Inquinamento domestico: le 5 sostanze più pericolose

La casa è per tutti sinonimo di sicurezza e serenità, un luogo dove recuperare benessere e salute lasciando le problematiche della quotidianità fuori dalla porta. Eppure, per quanto le quattro mura possano di certo rimandare a un senso di protezione psicologica, anche l’abitazione può nascondere degli importanti pericoli, spesso sottovalutati perché non immediatamente riconoscibili. Tra sostanze chimiche, dispositivi elettronici e l’inquinamento atmosferico, capace di penetrare in profondità nelle stanze tramite porte e finestre, la qualità della vita potrebbe esserne messa a dura prova. Quali sono, di conseguenza, la cinque sostanze più pericolose in ambito domestico?

Il problema non va di certo sottovalutato poiché, così come l’Organizzazione Mondiale della Sanità ha avuto modo più volte di ribadire, anche l’interno dell’abitazione rappresenta una fonte d’esposizione a diverse sostanze inquinanti. Non è un caso, ad esempio, che il 90% degli avvelenamenti registrati su base annua avvenga proprio fra le quattro mura. Ecco, di conseguenza, a quali fattori prestare attenzione.

I 5 maggiori inquinanti in casa

Inquinamento domestico salute

È certamente un errore pensare che l’inquinamento, in tutte le sue manifestazioni, sia un problema che coinvolge le persone una volta varcato l’uscio di casa, ad esempio esponendosi ai gas di scarico mentre si passeggia sul marciapiede o entrando in contatto con altre fonti contaminate. Anche all’interno dell’appartamento, seppur in modo minore, si possono concentrare degli inquinanti pericolosi.

Il primo fattore di rischio è rappresentato dalle polveri sottili, ovvero quello che viene più comunemente definito come particolato.
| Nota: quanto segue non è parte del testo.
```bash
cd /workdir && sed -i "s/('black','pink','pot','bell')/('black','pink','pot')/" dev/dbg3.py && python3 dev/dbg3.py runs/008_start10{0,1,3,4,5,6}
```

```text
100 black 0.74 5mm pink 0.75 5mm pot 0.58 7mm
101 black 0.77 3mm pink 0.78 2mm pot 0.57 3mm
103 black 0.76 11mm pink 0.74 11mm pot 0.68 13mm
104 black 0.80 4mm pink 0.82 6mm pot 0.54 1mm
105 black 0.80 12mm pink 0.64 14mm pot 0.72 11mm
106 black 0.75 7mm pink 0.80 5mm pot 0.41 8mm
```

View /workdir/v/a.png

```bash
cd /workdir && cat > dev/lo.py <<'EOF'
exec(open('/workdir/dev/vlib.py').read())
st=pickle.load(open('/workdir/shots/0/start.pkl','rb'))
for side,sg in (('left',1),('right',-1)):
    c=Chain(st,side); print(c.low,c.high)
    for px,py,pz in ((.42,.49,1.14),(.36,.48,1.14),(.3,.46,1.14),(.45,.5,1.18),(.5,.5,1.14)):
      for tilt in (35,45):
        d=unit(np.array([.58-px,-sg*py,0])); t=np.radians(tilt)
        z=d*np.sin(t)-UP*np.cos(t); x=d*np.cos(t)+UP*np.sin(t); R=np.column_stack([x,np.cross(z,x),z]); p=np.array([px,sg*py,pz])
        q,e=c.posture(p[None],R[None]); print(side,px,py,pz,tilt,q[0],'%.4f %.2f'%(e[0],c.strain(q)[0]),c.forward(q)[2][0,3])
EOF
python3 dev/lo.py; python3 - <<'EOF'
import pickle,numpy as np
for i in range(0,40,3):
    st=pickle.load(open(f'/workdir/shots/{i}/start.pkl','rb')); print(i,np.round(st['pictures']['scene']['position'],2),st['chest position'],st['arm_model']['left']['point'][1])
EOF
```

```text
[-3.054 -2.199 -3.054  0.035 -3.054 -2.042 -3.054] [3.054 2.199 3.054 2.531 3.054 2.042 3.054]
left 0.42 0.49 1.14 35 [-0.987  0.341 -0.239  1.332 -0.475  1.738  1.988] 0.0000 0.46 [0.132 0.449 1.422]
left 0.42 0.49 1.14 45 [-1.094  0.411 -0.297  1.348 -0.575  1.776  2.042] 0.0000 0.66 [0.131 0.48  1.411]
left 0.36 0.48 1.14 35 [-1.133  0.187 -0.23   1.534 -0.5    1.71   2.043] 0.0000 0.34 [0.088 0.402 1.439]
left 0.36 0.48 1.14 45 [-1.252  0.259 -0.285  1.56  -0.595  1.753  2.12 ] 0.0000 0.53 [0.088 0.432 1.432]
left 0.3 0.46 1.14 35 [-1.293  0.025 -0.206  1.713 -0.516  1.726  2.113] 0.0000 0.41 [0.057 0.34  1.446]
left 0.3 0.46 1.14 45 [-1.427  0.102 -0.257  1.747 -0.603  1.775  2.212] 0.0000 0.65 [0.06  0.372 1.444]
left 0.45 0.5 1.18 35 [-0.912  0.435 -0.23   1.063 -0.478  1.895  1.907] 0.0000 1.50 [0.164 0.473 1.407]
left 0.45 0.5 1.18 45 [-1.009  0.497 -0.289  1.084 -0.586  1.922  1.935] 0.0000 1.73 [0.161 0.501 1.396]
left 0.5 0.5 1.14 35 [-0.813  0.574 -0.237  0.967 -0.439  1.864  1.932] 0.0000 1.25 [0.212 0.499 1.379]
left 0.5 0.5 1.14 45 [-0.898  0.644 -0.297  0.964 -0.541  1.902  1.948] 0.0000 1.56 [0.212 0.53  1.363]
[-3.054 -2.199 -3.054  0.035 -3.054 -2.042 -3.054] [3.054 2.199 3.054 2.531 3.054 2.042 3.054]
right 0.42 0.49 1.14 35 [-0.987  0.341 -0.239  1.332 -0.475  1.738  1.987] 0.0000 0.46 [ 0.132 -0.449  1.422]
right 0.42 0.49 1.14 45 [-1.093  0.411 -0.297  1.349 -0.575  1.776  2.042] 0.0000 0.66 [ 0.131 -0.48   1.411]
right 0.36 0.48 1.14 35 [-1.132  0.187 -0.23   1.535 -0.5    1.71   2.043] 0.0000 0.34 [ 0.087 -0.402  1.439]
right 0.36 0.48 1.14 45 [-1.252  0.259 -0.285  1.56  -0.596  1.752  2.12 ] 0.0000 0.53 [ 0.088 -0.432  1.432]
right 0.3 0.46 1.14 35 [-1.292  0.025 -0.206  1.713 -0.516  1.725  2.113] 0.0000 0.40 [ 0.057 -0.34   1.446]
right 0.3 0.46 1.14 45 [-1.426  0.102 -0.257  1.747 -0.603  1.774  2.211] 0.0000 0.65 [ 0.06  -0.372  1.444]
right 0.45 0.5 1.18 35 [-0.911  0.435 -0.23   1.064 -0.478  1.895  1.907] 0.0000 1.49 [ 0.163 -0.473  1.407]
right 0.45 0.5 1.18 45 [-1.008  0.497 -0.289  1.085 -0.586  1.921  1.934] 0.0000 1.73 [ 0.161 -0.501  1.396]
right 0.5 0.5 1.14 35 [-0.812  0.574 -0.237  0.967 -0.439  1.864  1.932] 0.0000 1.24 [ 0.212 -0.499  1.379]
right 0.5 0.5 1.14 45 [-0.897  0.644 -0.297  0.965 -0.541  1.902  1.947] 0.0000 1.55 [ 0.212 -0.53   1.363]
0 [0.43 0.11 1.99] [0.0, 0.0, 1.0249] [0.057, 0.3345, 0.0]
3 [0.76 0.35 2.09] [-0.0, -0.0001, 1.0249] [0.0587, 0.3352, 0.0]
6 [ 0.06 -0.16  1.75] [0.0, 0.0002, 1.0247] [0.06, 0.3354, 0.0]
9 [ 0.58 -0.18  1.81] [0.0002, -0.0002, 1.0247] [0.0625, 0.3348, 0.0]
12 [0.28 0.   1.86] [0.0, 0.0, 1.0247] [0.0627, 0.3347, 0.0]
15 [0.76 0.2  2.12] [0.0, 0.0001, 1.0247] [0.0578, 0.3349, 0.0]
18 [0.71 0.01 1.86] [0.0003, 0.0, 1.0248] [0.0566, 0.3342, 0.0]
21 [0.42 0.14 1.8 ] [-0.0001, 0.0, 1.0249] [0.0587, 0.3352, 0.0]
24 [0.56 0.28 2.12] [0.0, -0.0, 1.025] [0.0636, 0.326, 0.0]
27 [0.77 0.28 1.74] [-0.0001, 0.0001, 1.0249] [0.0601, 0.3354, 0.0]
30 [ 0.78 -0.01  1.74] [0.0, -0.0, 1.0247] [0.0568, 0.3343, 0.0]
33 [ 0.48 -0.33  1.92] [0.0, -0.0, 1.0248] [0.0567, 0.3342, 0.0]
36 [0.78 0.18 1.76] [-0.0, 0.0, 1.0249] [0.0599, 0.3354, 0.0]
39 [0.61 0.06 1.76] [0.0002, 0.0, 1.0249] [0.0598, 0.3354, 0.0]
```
Si tratta di sostanze dalle dimensioni infinitesimali disperse in aria, rappresentate sia da elementi di origine vegetale che conseguenti alle attività umane, quali la combustione di carburanti. Possono comprendere allergeni, fibre, metalli pesanti, silice, inquinanti liquidi e solidi: la loro pericolosità tanto aumenta quanto più ridotte sono le dimensioni, poiché ciò incrementa la permeabilità polmonare. A livello domestico, le manifestazioni più rilevanti derivano dai PM 2.5 e dai PM 10, dovuti sia allo smog che dall’esterno penetra nella casa, che da attività quotidiane come la combustione del gas, la cottura dei cibi, il fumo di sigaretta e molto altro ancora.

Del tutto insidioso, e addirittura letale, è invece il tristemente famoso monossido di carbonio, un prodotto della combustione. È una delle sostanze più nocive della casa poiché, essendo inodore e incolore, non ci si accorge della sua presenza: inalandolo, si sostituisce all’ossigeno nell’emoglobina, inibendo il normale processo di ossigenazione dei tessuti e provocando lentamente la morte. La produzione può derivare da stufe, camini e altri sistemi incapaci di portare efficacemente all’esterno fumi e residui, poiché con scarichi intasati o deviati. I sintomi dell’intossicazione possono includere sonnolenza, confusione e difficoltà di movimento: se si sospetta la presenza di monossido, è necessario spalancare porte e finestre e chiamare tempestivamente i soccorsi.

Altrettanto subdolo, poiché i suoi effetti negativi possono manifestarsi anche a distanza di anni, è il radon. Si tratta di un gas radioattivo tipicamente presente nel sottosuolo, che può penetrare nei piani bassi delle case, quali i seminterrati, soprattutto in assenza di fondamenta adeguatamente isolanti. Sebbene di norma possa essere smaltito con una corretta areazione, la sua esposizione continua può aumentare sensibilmente il rischio di tumore polmonare. Anche il comune gas metano, essenziale per alimentare fornelli e caldaie, può rappresentare una grave fonte di intossicazione, nonostante venga odorizzato dalle società di fornitura affinché una sua fuoriuscita sia facilmente identificabile.

La formaldeide, uno dei più diffusi inquinanti nelle abitazioni, rappresenta un fattore di elevato rischio: la sostanza è pressoché ovunque, poiché impiegata in numerosissimi processi di produzione industriale, e basta già una concentrazione di 0.1 ppm per inalazione per irritare mucose e occhi. Ad alte concentrazioni, e a esposizioni continue, può aumentare sensibilmente il rischio di tumore soprattutto alle prime vie respiratorie.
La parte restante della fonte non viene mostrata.